Willie Nelson: Widerstand ist zwecklos!
Von Guido Tartarotti
Seien wir doch einfach einmal ehrlich: Ein Album, das mit den Zeilen beginnt „Als er sie zum ersten Mal sah, wusste er, dass alles anders geworden war“, das kann nicht schlecht sein.
Wir alle haben gelernt, cool zu sein. Gefühle haben in einem modernen Leistungsleben nichts verloren, sie werden in „Merci“-Werbespots zwischengelagert, wo man sie, wenn es einmal sein muss, jederzeit gefahrlos besichtigen kann.
Und dann kommt der alte Romantiker Willie Nelson daher, zieht kurz am Joint, und haut ein Album raus, so prall gefüllt mit Liebe und Schmerz, dass jeder Widerstand zwecklos ist.
87!
87 Jahre ist er übrigens mittlerweile alt, „First Rose Of Spring“ ist sein 70. Studioalbum, und er klingt darauf kein bisschen müde. Sagen wir so: Es gibt Sänger, die sind halb so alt, und haben weniger Stimme. Und immer noch spielt er diese unverwechselbaren, kleinen, vor Sentiment triefenden Soli auf seiner zerschundenen, alten Gitarre, und man verfällt ihm bereitwillig und sofort.
Möglicherweise sollte man ja den Spruch abwandeln: Wir müssen nicht darüber nachdenken, welche Welt wir Keith Richards hinterlassen – sondern Willie Nelson. Sein ununterbrochner Marihuana-Konsum – er ernährt sich im Wesentlichen von dem Kraut – hat ihn offenbar für die Ewigkeit konserviert.
Im schon angesprochenen, selbst komponierten Titelstück erzählt er die Lebensgeschichte einer großen Liebe in gerade einmal 22 Zeilen, und dennoch sieht man alles vor sich: Das Kennenlernen, die Hochzeit, die Kinder, die Liebe, die vielen Jahre.

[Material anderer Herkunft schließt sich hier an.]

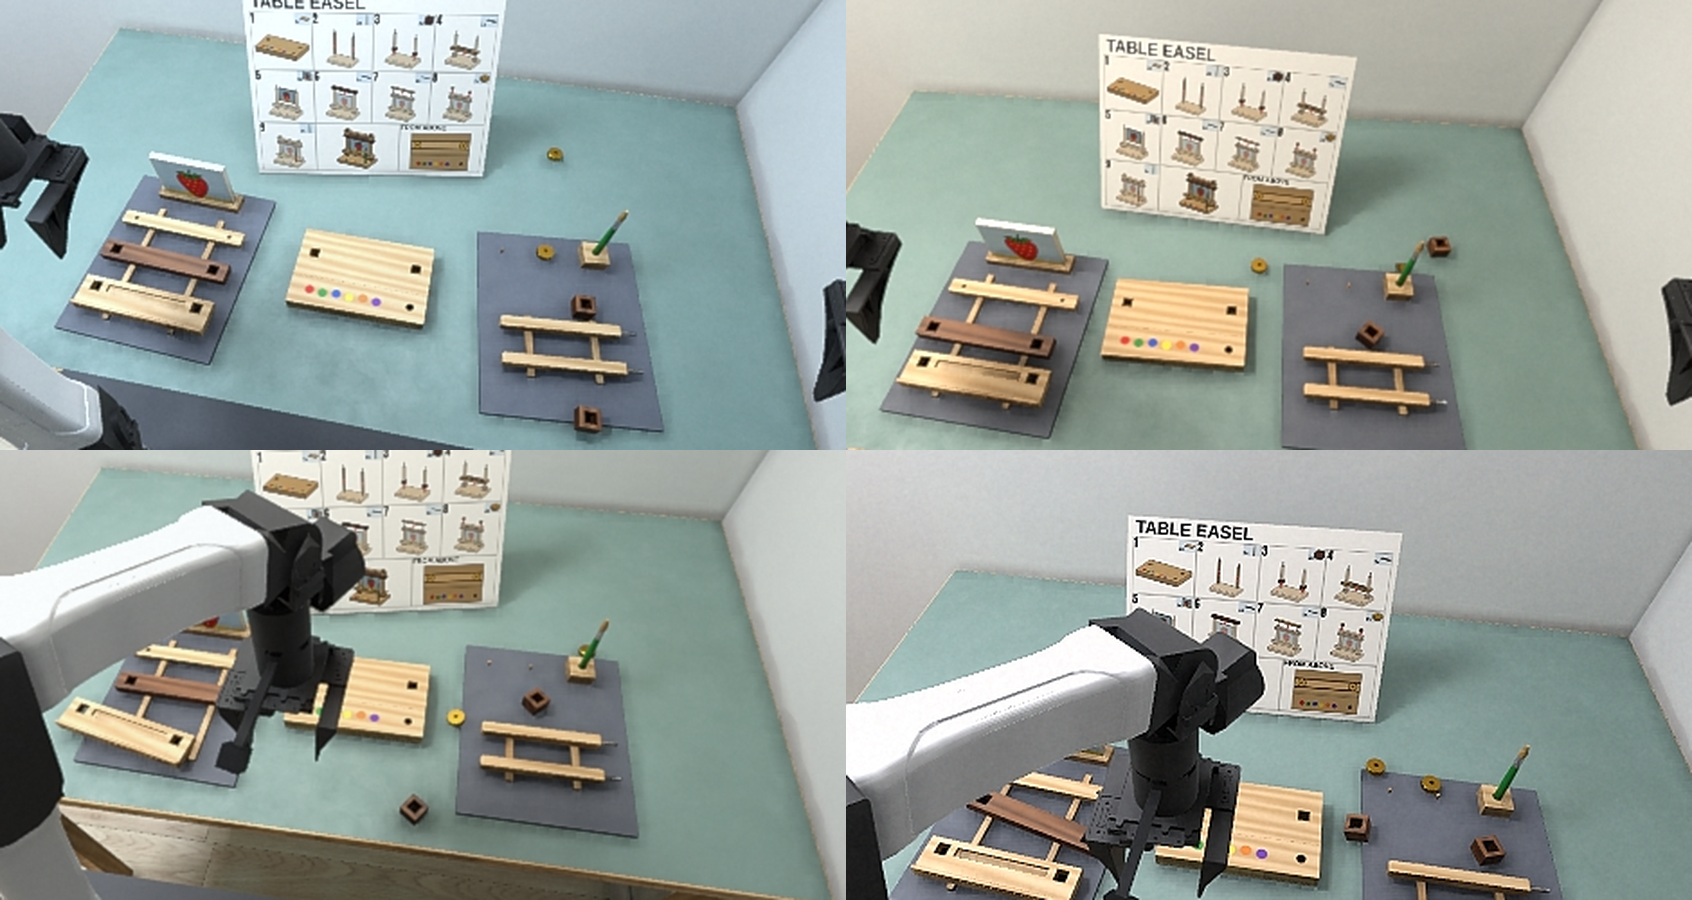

Und natürlich – wir befinden uns hier schließlich in der Country-Musik! – geht die Geschichte traurig aus. Denn auch, als er sie zum letzten Mal sieht, weiß er, dass nichts mehr so sein wird wie vorher.
Wer da keine feuchten Augen bekommt, der ist aus Stein oder Kopierer-Papier gebaut.
Söhne der Freiheit
Viele wunderbare Stücke befinden sich auf dem Album. Etwa „Our Song“ aus der Feder der Country-Hitmaschine Chris Stapleton, das Nelson angenehm lakonisch interpretiert.
Oder das hinreißende „We Are The Cowboys“ von Billy Joe Shaver: „We are the Cowboys, the true sons of freedom“ heißt es da – und ehrlich, gibt es einen besseren Markenslogan für den ewigen Outlaw Nelson?
Natürlich gibt es zwischendurch auch weniger Bedeutsames, oft ergibt er sich dem Sentiment, aber es wird nie banal oder kitschig. Nelson kann auch der vorhersehbarsten Melodie etwas Interessantes abgewinnen.
Alles ist gut
Zum Schluss wird es noch einmal ganz groß: Nelson nimmt sich „Hier Encore“ von Charles Aznavour vor – bei ihm heißt das Stück „Yesterday When I Was Young“. „Yesterday, when I was young“, singt er. „The taste of life was sweet. So many happy songs where waiting to be sung.“
Dazu weinen die Geigen ein bisschen, Nelsons alte Gitarre singt eine traurige Melodie, und plötzlich wird aus Chanson Country und umgekehrt, und alles ist gut.
Was für ein hinreißendes Album für die Corona-Zeit – ein Album zum Einsamsein – oder um einander im Arm zu halten.